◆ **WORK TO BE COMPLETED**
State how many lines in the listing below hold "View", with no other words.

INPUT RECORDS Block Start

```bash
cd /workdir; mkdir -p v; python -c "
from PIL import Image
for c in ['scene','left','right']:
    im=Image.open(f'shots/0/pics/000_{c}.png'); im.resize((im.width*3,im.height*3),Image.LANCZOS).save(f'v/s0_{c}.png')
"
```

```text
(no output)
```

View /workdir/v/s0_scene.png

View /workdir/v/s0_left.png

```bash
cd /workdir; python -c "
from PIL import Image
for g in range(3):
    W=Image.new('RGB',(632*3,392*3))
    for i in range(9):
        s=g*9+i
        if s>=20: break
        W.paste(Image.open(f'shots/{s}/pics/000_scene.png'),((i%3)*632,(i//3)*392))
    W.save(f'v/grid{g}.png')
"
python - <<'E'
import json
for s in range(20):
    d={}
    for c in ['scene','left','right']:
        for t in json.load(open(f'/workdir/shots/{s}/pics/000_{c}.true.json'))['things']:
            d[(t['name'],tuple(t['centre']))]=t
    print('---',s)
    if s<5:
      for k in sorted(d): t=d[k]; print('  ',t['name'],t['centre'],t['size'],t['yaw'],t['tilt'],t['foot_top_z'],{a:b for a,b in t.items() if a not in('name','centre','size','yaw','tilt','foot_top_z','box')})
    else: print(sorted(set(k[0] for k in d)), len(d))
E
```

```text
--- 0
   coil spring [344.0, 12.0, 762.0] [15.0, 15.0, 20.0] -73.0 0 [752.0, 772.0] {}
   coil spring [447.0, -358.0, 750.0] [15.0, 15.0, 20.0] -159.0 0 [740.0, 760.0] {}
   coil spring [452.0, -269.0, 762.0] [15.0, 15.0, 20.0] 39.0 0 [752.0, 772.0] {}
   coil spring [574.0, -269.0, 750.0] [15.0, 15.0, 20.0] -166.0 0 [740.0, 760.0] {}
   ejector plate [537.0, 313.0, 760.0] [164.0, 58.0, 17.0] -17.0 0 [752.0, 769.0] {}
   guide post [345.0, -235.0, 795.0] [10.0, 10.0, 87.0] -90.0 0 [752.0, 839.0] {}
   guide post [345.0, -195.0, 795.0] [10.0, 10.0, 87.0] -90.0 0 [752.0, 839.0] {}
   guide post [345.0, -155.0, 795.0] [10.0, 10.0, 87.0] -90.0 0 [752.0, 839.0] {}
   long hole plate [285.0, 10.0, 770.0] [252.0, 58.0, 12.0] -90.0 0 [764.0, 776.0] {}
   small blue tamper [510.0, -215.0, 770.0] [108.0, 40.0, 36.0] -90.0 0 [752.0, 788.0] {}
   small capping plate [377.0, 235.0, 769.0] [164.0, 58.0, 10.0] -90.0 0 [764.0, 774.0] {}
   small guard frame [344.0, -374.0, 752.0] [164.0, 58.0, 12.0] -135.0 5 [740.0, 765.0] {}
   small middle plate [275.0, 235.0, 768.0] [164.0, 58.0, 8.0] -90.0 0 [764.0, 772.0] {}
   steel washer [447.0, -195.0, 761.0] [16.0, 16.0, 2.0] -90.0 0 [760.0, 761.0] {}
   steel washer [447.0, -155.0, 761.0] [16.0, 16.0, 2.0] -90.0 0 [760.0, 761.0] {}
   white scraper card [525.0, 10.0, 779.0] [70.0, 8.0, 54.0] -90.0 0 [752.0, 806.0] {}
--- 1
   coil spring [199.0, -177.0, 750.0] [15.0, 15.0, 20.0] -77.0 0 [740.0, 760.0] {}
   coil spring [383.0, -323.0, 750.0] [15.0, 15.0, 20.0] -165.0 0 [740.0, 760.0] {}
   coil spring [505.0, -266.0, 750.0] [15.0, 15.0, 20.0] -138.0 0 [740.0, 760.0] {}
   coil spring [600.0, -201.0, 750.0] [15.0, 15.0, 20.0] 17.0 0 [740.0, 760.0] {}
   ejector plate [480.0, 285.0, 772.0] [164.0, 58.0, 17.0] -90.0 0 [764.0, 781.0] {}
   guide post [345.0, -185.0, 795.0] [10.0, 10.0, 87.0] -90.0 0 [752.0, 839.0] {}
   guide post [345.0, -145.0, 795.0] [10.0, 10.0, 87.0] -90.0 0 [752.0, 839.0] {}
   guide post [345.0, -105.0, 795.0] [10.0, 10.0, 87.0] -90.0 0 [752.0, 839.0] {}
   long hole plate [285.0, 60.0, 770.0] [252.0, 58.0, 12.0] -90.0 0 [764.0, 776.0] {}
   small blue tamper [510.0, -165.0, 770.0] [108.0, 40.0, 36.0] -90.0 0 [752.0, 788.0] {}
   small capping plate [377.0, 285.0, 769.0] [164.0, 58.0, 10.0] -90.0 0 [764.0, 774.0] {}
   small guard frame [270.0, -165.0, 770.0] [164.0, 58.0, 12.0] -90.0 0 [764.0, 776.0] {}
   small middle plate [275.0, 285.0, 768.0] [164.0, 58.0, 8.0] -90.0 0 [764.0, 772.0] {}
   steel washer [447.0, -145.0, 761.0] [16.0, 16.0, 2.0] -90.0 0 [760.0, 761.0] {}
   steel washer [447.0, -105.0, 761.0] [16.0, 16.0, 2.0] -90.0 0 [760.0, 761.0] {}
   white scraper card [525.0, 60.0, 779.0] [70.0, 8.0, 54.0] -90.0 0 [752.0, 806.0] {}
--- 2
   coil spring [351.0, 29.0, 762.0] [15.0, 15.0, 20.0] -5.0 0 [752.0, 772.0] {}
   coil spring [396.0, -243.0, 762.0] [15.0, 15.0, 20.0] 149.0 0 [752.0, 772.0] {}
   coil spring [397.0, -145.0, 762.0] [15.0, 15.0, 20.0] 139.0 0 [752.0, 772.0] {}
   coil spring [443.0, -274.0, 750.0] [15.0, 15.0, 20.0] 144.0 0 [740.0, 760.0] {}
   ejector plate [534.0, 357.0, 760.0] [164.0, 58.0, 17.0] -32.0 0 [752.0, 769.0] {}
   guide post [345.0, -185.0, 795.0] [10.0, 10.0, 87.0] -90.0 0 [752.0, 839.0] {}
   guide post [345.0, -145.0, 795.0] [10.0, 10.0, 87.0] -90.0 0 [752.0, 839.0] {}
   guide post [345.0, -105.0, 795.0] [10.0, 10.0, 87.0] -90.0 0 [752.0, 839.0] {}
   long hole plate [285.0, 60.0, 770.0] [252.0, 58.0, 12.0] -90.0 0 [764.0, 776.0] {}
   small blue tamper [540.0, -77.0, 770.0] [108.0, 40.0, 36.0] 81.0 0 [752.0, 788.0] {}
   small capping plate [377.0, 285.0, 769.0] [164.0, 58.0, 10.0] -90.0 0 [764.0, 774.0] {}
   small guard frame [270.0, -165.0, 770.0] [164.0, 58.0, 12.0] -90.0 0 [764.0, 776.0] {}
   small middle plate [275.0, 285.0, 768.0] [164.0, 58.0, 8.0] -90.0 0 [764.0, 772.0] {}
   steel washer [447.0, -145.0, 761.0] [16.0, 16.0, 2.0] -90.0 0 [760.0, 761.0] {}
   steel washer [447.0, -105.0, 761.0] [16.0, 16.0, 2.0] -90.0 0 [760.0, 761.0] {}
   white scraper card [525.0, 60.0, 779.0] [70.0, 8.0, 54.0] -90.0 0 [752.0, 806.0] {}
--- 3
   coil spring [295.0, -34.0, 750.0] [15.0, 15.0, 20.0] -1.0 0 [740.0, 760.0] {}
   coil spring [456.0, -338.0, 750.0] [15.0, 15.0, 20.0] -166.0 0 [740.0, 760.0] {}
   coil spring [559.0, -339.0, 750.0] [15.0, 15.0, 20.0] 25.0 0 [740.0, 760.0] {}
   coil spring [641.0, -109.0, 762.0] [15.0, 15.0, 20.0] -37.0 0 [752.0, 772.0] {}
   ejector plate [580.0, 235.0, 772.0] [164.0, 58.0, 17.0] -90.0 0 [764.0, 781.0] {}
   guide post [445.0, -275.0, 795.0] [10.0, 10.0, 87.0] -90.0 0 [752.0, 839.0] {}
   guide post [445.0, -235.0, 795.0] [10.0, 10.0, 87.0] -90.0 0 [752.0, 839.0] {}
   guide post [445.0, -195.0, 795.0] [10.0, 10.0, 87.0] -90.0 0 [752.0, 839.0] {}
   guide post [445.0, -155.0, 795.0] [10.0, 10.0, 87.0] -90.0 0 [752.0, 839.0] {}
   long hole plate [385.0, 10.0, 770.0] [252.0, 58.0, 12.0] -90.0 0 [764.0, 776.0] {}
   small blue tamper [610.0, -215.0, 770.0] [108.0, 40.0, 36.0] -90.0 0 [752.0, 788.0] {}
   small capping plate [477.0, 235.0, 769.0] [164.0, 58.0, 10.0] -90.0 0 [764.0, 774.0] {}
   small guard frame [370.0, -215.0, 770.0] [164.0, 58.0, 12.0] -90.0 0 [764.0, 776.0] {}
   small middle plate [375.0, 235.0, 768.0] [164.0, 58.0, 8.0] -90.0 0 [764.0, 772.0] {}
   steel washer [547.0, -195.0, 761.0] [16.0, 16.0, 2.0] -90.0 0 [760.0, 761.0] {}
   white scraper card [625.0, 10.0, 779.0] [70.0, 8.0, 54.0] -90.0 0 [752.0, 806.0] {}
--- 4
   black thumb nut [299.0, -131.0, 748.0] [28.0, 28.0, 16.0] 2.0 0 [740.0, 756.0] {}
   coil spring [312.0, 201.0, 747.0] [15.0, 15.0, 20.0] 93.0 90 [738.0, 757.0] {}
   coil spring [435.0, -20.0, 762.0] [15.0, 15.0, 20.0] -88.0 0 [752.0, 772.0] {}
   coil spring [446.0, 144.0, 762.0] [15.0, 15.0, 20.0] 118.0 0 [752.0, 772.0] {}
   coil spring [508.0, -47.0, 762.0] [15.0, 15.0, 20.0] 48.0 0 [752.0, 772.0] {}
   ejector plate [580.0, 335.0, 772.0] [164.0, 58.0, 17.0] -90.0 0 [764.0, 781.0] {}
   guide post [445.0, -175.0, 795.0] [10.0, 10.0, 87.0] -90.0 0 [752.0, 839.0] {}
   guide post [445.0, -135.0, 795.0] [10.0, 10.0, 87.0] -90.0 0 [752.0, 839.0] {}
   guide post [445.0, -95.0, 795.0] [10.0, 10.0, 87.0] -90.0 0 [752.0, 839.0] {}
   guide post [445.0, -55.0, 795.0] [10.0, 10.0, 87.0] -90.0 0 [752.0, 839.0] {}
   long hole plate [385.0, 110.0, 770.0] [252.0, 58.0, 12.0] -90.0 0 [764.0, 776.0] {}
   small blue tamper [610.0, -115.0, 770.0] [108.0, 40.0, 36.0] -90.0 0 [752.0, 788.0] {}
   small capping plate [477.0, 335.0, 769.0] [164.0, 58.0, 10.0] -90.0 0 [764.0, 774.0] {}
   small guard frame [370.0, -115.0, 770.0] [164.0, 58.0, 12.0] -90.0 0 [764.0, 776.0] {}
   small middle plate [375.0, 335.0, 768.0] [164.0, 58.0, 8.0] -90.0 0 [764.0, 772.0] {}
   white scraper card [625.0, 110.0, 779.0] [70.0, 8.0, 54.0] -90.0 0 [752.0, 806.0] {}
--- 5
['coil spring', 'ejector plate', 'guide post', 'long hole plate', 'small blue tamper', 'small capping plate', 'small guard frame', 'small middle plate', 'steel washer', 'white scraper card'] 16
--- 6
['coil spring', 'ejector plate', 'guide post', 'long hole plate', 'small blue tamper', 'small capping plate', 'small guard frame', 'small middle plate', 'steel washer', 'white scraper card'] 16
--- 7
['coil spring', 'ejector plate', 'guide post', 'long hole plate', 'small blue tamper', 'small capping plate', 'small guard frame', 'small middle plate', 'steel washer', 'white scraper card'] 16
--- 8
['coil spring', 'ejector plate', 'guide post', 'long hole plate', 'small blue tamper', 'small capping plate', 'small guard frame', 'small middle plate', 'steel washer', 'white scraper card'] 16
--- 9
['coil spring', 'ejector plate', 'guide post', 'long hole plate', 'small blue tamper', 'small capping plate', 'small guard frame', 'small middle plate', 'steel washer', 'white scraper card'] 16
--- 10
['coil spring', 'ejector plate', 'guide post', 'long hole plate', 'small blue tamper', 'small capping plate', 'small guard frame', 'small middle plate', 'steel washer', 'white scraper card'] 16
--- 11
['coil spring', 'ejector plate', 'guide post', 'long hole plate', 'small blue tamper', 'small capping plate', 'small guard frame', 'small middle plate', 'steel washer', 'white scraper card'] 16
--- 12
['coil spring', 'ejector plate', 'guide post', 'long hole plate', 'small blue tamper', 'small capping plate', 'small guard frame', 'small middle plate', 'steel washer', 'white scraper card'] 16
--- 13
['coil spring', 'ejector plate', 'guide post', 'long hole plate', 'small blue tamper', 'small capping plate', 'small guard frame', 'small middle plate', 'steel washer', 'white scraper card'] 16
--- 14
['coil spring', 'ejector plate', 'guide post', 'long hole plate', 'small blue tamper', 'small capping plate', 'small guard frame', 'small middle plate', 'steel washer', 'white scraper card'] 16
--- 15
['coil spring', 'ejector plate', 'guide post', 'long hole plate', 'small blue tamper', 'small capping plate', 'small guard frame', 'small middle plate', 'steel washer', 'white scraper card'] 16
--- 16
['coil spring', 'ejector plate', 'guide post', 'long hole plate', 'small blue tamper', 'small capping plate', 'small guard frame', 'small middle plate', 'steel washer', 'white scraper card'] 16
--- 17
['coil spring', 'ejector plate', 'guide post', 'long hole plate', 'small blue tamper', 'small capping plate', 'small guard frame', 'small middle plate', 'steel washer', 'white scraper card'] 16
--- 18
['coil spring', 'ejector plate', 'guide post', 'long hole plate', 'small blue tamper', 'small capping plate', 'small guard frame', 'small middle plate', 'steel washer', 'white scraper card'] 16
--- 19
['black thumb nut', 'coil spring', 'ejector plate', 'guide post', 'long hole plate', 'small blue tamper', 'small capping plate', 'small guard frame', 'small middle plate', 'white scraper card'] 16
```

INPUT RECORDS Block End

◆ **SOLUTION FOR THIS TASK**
2